By April 2026, the bot product has generated over $810 in revenue from 12 sales, zero paid advertising, all organic. Small by startup standards. Meaningful by side project standards. Still growing.
The full breakdown is in Month 1 Results: The Honest Numbers from My Automated Weather Trading Bot.
What I Am Building Toward
This is not just about the bot. The bot is one piece of a larger plan.
I am 60. My wife is Filipina. We plan to retire in the Philippines in the next five years. That requires building income streams outside of a W2 salary, because pensions are mostly a myth now and "work until 70 and hope for the best" is not a plan I am willing to accept.

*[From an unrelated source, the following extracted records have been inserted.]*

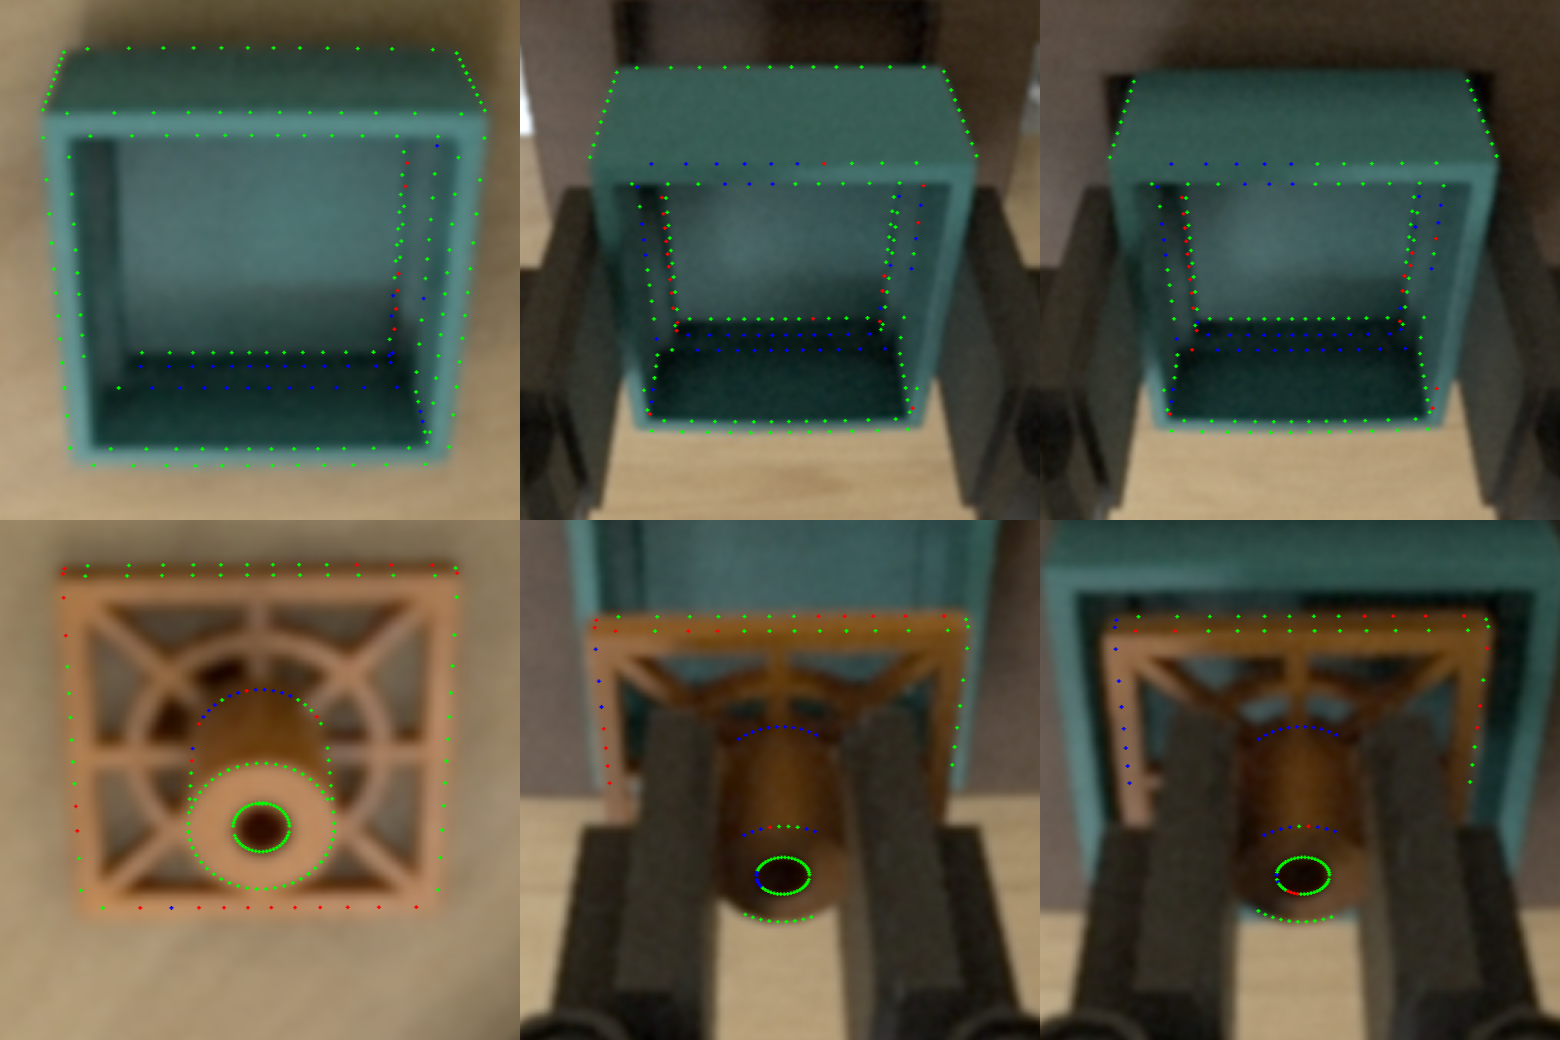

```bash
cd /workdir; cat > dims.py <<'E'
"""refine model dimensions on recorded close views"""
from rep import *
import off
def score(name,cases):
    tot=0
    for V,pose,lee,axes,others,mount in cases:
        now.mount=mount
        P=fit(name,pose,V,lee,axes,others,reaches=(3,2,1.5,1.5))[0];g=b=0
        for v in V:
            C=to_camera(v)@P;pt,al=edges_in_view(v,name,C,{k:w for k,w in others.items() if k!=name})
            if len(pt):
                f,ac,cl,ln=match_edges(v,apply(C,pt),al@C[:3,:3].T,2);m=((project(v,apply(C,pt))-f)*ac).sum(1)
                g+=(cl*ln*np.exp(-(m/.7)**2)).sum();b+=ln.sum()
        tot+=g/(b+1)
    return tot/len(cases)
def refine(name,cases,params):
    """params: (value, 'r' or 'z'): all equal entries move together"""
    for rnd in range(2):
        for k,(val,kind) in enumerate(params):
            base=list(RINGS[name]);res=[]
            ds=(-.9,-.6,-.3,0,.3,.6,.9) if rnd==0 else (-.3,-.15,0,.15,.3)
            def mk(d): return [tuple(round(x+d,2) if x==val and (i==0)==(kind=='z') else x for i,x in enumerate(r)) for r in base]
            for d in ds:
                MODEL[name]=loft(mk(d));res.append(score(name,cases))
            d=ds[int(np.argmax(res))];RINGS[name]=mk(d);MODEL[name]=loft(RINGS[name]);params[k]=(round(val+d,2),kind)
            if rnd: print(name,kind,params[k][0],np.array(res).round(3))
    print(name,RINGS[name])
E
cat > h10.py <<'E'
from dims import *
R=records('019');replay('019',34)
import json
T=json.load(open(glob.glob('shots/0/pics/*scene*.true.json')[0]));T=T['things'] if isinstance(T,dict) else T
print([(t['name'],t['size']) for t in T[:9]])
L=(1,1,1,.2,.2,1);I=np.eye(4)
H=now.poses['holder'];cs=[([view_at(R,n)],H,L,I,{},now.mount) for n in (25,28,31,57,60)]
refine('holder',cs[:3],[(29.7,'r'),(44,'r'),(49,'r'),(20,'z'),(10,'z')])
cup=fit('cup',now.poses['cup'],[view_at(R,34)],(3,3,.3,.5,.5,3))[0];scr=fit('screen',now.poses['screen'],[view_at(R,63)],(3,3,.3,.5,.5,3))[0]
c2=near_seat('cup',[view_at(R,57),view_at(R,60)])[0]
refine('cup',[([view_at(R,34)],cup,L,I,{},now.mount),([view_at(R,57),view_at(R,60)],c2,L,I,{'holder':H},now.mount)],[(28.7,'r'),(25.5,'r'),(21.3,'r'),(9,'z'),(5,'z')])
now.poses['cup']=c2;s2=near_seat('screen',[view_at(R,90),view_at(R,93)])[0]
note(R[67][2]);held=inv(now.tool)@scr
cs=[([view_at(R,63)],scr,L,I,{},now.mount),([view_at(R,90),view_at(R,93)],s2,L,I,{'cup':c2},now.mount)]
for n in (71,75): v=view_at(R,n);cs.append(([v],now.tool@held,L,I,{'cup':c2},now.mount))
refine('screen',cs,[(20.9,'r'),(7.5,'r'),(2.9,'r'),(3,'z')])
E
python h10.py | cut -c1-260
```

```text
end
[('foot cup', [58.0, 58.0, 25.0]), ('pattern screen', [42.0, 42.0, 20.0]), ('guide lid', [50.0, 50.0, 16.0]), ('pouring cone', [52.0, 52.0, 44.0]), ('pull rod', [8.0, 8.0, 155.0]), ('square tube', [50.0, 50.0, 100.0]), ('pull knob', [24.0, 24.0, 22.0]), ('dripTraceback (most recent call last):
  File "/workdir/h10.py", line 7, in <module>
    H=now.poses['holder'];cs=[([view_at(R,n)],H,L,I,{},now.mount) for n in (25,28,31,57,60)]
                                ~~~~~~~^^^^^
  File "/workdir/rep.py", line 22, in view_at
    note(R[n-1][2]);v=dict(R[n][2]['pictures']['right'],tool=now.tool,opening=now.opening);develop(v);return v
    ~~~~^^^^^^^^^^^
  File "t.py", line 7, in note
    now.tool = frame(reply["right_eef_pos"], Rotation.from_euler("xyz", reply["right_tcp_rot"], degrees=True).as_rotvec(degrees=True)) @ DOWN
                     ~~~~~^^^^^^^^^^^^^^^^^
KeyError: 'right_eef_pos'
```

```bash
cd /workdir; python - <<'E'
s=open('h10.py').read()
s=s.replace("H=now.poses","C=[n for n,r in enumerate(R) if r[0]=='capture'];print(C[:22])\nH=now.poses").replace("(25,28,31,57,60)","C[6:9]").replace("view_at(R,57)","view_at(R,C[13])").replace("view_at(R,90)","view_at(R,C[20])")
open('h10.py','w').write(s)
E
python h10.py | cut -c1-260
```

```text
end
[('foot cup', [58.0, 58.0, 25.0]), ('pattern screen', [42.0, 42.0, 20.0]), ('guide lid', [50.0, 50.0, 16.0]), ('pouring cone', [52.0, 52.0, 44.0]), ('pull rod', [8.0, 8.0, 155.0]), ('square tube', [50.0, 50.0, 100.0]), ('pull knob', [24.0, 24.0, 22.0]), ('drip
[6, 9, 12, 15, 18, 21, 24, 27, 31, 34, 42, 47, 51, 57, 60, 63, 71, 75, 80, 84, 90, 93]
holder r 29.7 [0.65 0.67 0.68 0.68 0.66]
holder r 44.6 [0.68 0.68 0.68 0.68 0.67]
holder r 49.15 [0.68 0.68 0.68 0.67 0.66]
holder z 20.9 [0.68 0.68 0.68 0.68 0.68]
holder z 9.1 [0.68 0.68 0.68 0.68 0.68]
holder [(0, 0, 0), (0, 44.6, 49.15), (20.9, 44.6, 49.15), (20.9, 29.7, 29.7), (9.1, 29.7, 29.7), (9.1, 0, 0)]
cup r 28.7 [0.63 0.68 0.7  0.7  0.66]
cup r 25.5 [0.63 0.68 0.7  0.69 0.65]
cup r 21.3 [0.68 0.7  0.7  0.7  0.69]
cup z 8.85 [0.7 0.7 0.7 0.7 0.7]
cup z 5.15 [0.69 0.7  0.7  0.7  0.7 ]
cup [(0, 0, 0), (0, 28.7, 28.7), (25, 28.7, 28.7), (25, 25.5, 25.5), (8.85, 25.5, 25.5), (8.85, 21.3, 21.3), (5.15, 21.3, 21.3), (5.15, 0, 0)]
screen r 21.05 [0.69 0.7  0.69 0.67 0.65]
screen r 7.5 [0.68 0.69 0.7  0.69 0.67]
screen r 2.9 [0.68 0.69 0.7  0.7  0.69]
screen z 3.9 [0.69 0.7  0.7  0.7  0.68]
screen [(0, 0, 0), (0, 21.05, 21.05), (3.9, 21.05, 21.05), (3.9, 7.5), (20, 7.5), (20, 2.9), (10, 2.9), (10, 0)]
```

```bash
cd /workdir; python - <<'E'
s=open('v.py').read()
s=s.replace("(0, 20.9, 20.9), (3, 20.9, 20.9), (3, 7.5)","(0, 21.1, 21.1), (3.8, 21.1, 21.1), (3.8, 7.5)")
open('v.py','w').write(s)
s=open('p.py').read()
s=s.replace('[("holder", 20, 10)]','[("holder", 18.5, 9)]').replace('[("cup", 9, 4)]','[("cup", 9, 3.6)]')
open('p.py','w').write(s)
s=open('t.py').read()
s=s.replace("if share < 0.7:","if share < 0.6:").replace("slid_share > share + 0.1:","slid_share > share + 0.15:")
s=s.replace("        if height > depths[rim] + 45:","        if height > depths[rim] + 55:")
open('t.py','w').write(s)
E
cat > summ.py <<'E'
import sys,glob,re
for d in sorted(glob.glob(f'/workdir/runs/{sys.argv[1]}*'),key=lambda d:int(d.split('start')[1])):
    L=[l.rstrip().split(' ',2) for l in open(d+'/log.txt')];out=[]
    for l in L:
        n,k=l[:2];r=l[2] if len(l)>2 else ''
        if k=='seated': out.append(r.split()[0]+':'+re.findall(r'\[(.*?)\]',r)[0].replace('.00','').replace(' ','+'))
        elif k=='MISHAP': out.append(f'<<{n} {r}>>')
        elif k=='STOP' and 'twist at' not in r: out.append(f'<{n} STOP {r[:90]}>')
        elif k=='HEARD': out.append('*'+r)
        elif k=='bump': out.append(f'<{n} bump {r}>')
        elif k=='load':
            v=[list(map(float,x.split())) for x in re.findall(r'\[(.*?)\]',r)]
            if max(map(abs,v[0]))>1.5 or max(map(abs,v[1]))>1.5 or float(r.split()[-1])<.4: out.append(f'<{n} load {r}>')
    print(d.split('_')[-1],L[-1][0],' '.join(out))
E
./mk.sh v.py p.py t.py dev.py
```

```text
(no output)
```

Predict & Profit is the first product in what I intend to be a real catalog of digital tools for technically-minded people who want to trade smarter. It is not passive income in the magazine-cover sense of the phrase. But it is real income from real products that I own and control.
Building in public, shipping real things, being honest about the numbers, all of that is intentional. The prediction market space is still early. Kalshi raised $1 billion at an $11 billion valuation in 2025. Robinhood prediction markets run on Kalshi infrastructure. Polymarket US access is opening up. The timing is genuinely good for people who want to build algo trading tools in this space.
I am one of them. At 60. With 30 years of engineering experience. And the only thing I regret is not starting sooner.
Want to Start With Working Code?
The full Python source code is at predictandprofit.gumroad.com for $67. That is the same code I built during those 30 days, refined and documented, with the HGEFS 62-member ensemble upgrade and full Kalshi API integration.
If you are an engineer who has looked at Kalshi and thought "I could probably automate this," you are right. The question is whether you want to spend 100 hours building from scratch or 67 dollars to start from something that already works.
Frequently Asked Questions
Q: What made the first sale possible in 30 days?
A: The scope was narrow: ship working Python source code, documentation, and a specific Kalshi weather trading use case. Avoiding a full SaaS build kept the launch small enough to finish.
Q: Why sell source code instead of hosting the bot?
A: Selling source code avoids custody, account-management, and infrastructure obligations while giving technical buyers direct control over the system. It also matches the audience: developers who can run Python themselves.
Q: What was the minimum technical product?
A: The minimum product was a runnable bot, setup documentation, model explanation, and a clear purchase path. It did not require a complex web app or subscription backend.